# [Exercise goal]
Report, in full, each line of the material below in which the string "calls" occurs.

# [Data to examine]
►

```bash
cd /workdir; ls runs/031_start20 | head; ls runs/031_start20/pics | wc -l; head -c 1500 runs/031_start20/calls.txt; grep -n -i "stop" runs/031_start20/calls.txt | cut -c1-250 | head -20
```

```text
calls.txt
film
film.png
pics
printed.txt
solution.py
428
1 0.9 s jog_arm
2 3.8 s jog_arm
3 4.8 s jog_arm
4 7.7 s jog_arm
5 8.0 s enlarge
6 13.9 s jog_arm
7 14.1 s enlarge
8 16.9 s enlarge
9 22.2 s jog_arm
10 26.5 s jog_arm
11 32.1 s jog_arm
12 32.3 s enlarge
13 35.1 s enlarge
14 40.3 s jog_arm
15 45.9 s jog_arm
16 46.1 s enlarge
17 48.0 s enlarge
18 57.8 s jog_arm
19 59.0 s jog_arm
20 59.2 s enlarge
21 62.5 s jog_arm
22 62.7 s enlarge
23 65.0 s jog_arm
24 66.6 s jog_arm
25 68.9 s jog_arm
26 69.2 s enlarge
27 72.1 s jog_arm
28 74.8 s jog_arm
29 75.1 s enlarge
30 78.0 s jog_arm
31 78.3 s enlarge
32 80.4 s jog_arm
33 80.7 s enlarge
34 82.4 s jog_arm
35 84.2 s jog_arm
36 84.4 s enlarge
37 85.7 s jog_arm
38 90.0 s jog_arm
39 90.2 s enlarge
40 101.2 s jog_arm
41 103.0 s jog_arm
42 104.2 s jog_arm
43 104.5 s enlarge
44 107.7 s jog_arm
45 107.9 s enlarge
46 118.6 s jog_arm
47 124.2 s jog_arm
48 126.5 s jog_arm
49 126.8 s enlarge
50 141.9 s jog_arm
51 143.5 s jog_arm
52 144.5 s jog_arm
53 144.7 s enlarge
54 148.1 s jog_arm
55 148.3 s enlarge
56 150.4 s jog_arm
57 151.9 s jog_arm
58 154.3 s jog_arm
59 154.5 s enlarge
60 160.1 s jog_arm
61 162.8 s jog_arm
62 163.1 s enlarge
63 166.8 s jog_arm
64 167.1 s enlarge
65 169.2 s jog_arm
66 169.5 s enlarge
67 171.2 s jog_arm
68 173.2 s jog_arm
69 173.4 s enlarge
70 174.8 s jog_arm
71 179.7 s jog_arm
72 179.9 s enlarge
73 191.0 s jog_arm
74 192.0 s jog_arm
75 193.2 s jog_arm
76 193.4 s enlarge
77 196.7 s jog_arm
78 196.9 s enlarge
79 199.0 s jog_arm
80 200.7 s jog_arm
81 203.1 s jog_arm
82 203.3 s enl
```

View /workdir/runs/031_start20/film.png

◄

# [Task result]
cd /workdir; ls runs/031_start20 | head; ls runs/031_start20/pics | wc -l; head -c 1500 runs/031_start20/calls.txt; grep -n -i "stop" runs/031_start20/calls.txt | cut -c1-250 | head -20
calls.txt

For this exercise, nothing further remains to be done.